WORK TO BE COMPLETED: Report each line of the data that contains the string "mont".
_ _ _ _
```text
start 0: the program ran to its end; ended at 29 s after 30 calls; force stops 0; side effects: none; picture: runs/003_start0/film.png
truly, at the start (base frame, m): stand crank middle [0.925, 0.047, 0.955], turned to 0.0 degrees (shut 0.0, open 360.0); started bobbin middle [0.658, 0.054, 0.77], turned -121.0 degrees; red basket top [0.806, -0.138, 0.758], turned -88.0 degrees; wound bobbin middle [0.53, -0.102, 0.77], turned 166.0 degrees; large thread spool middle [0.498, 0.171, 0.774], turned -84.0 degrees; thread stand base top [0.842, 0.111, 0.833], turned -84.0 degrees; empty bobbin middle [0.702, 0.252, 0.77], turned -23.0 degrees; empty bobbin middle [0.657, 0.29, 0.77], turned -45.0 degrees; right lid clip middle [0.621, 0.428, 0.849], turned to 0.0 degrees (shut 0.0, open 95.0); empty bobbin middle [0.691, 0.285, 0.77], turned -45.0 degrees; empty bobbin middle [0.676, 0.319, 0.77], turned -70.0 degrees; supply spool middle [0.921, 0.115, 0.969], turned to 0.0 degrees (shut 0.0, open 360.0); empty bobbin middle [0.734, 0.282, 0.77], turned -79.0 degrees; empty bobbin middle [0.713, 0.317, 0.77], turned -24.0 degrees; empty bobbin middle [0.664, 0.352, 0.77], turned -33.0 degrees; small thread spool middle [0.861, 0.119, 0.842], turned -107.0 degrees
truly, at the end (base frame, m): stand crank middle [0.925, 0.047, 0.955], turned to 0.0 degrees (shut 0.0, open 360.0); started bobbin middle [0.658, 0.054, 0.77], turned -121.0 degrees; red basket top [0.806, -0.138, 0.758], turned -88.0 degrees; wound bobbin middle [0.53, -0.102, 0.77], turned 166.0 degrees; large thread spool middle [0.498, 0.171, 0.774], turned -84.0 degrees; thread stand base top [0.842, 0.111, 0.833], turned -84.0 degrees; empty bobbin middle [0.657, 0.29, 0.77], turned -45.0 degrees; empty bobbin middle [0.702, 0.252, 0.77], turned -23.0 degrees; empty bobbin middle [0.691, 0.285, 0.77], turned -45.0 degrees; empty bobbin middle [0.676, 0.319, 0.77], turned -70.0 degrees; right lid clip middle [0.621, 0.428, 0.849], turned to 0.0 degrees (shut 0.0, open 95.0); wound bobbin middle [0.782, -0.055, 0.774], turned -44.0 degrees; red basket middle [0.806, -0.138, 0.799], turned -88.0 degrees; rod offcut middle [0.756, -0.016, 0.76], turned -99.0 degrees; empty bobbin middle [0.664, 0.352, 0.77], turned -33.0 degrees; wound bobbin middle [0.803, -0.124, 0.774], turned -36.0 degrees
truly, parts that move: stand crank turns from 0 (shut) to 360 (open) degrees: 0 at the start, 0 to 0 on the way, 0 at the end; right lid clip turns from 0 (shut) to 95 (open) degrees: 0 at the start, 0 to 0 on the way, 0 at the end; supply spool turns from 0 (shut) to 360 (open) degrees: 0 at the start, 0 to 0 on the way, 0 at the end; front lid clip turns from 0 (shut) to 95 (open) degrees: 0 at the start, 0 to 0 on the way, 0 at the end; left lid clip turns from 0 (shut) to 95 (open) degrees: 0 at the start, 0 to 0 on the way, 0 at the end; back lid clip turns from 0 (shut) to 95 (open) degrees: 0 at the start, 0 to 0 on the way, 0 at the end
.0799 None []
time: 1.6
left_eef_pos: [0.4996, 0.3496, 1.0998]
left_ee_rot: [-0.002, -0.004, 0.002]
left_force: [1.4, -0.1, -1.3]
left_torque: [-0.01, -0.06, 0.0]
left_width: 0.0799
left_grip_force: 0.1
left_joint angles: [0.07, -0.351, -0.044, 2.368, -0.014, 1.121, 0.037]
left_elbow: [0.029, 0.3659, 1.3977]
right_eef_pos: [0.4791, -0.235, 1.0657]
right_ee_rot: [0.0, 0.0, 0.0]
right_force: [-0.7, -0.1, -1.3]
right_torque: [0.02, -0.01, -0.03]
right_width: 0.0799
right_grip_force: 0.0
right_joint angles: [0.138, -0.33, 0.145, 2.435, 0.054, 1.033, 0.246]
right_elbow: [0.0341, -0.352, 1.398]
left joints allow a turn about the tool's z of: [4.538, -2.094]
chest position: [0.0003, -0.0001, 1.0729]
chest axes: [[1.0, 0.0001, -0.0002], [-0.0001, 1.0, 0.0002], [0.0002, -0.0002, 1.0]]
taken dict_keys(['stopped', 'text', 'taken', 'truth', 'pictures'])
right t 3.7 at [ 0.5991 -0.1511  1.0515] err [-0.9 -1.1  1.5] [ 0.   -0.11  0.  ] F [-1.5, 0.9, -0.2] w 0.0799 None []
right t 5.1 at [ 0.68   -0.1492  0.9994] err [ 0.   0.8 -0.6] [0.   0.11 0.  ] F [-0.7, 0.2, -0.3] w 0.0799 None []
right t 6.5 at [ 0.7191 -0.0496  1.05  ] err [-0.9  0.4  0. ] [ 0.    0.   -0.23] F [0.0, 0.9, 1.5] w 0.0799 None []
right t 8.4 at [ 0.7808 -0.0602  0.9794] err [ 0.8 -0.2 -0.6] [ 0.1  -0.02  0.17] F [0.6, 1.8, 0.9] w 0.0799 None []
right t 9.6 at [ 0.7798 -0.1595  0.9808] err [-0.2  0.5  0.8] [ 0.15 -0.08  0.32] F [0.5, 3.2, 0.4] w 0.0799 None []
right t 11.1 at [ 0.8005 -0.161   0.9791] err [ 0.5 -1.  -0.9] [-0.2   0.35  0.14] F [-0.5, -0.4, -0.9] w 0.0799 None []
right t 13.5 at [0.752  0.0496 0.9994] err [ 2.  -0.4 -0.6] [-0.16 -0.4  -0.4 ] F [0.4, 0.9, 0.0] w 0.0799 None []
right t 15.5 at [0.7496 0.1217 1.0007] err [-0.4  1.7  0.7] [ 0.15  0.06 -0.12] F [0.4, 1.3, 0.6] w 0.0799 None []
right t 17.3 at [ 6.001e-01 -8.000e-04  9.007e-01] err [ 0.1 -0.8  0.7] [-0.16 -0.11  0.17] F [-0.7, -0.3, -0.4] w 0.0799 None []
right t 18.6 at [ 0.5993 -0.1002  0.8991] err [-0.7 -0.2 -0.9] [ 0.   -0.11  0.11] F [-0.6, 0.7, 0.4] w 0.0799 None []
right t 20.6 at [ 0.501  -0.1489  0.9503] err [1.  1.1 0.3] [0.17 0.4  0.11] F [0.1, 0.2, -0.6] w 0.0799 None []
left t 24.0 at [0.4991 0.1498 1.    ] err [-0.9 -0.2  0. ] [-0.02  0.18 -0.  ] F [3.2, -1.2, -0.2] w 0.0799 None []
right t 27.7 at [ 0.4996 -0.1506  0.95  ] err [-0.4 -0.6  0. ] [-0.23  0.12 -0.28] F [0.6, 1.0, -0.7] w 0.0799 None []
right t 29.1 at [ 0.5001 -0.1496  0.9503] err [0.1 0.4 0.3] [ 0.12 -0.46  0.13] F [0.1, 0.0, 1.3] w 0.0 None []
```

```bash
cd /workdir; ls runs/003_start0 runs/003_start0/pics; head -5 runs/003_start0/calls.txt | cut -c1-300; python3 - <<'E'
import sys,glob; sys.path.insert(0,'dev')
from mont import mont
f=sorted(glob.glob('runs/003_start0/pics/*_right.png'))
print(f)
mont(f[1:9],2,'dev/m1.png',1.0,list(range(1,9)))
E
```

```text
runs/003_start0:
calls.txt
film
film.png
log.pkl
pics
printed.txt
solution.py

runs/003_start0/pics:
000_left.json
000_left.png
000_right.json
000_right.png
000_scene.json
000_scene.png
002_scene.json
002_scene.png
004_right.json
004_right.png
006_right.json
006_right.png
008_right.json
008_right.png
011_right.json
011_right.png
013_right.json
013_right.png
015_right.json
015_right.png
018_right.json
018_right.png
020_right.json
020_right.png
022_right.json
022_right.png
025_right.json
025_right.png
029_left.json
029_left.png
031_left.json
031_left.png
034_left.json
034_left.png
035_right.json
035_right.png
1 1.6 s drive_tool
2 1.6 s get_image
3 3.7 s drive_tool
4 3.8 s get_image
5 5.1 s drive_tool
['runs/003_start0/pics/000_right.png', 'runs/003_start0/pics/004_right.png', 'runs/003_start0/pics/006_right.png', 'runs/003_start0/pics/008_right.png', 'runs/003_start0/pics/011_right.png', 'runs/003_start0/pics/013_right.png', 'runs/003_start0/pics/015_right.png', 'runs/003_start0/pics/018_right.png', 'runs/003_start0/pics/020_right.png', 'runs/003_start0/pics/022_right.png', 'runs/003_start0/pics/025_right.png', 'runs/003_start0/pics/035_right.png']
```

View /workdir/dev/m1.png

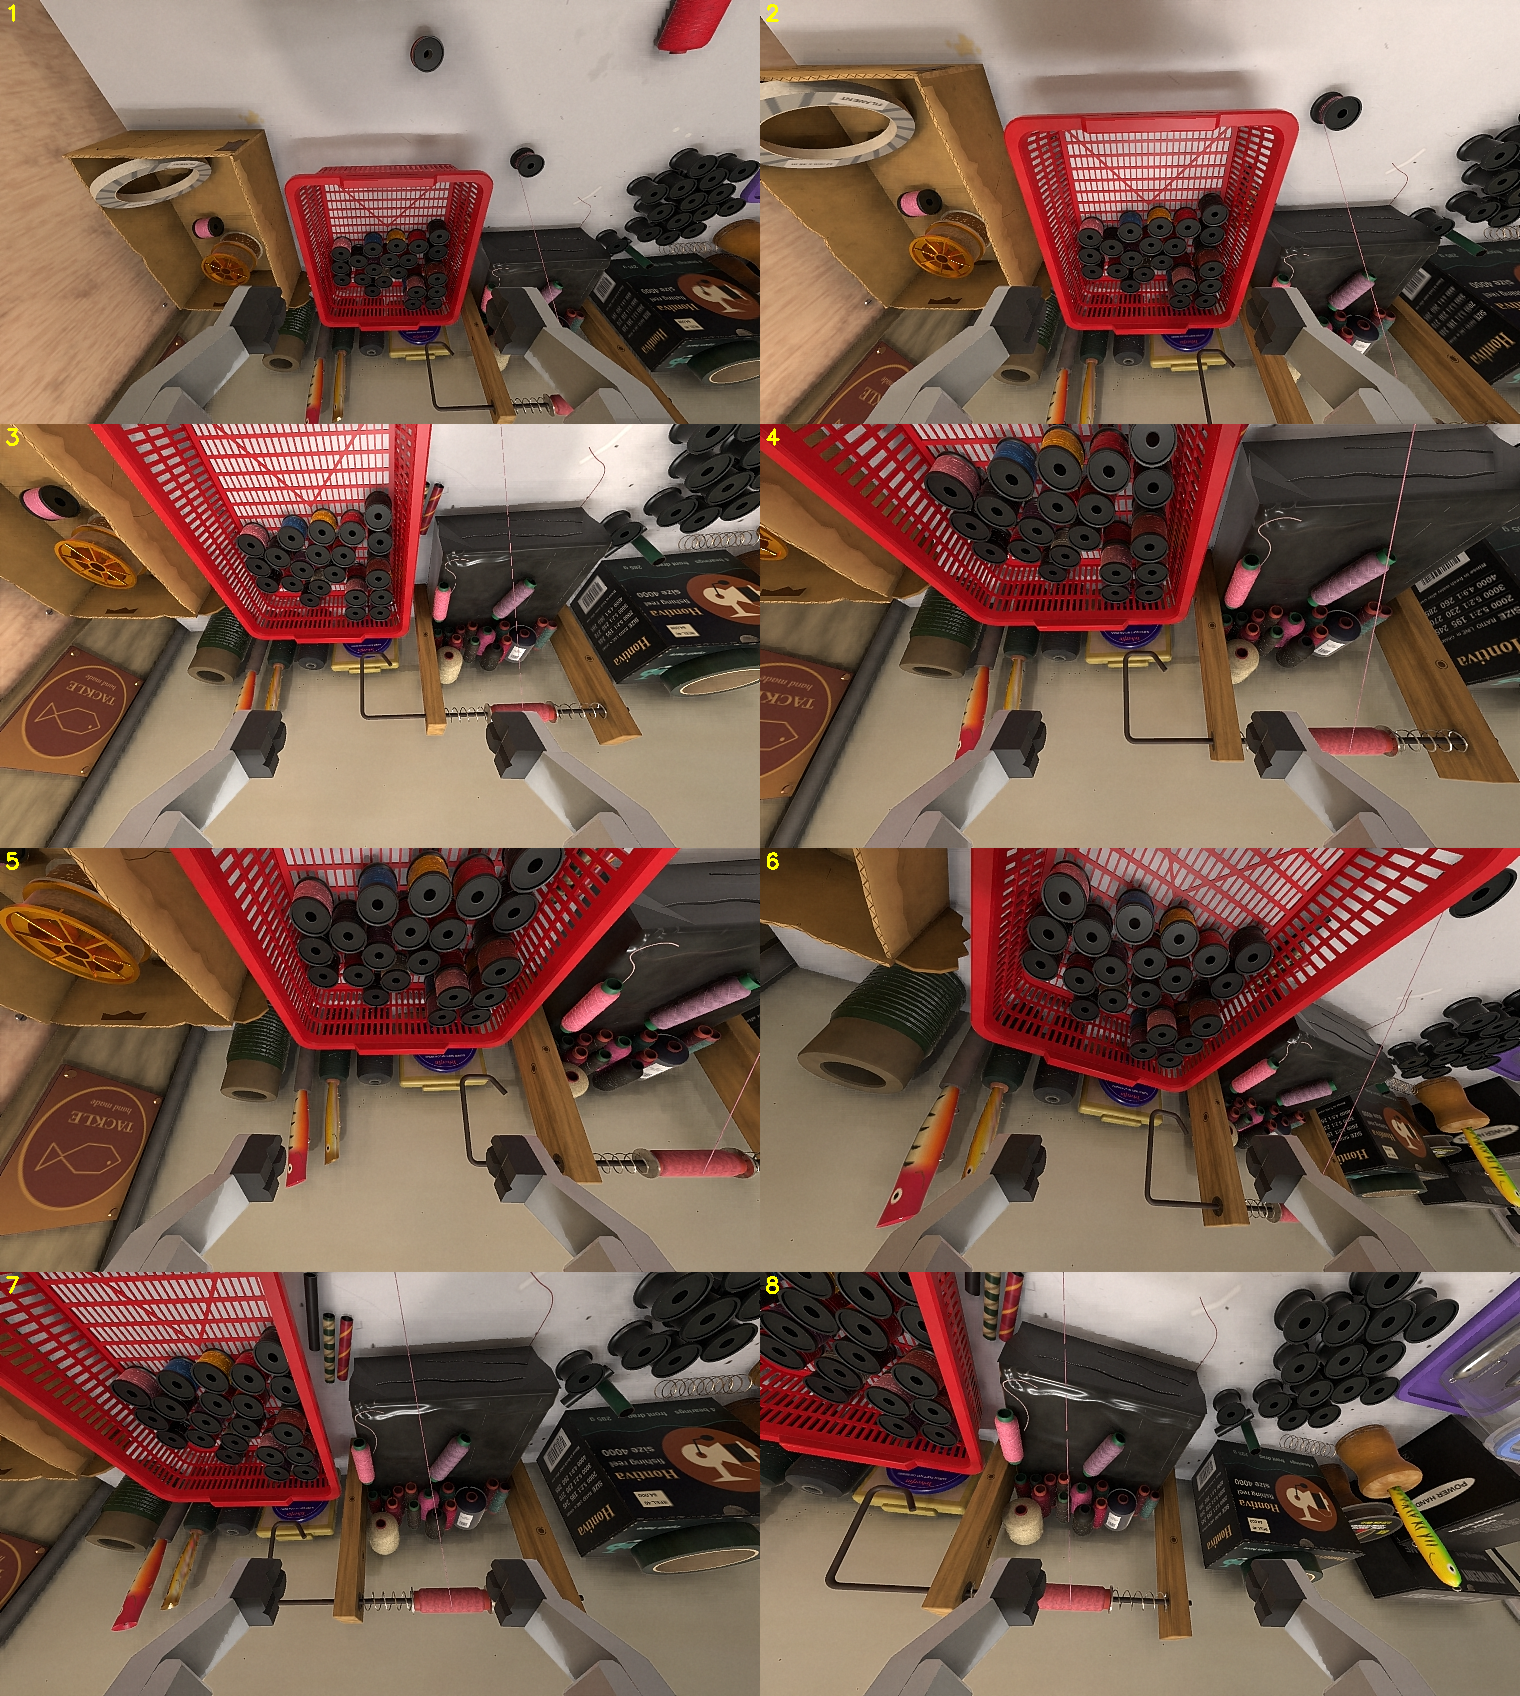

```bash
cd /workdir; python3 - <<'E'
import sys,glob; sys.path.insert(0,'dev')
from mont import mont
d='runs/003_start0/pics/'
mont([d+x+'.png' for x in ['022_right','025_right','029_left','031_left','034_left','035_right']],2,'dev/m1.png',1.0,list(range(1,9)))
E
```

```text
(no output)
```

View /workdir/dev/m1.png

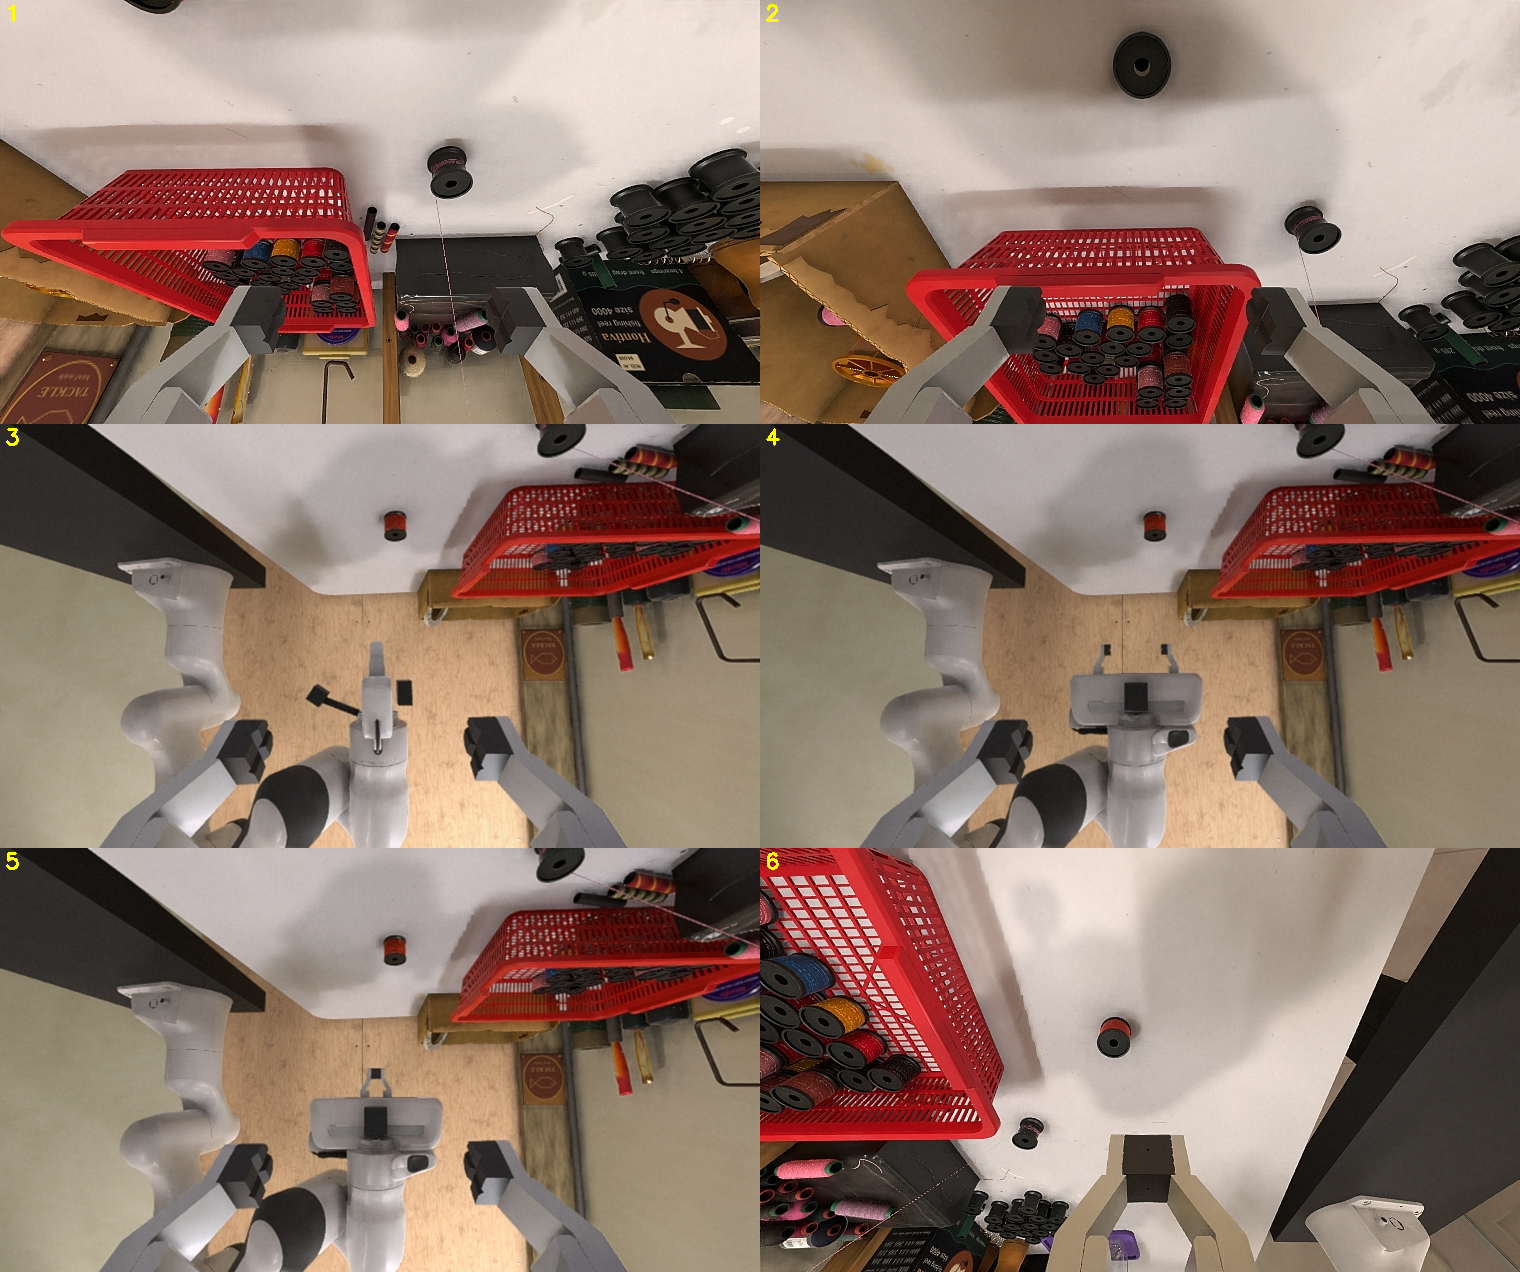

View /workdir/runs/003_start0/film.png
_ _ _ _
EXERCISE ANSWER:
from mont import mont
mont(f[1:9],2,'dev/m1.png',1.0,list(range(1,9)))
from mont import mont
mont([d+x+'.png' for x in ['022_right','025_right','029_left','031_left','034_left','035_right']],2,'dev/m1.png',1.0,list(range(1,9)))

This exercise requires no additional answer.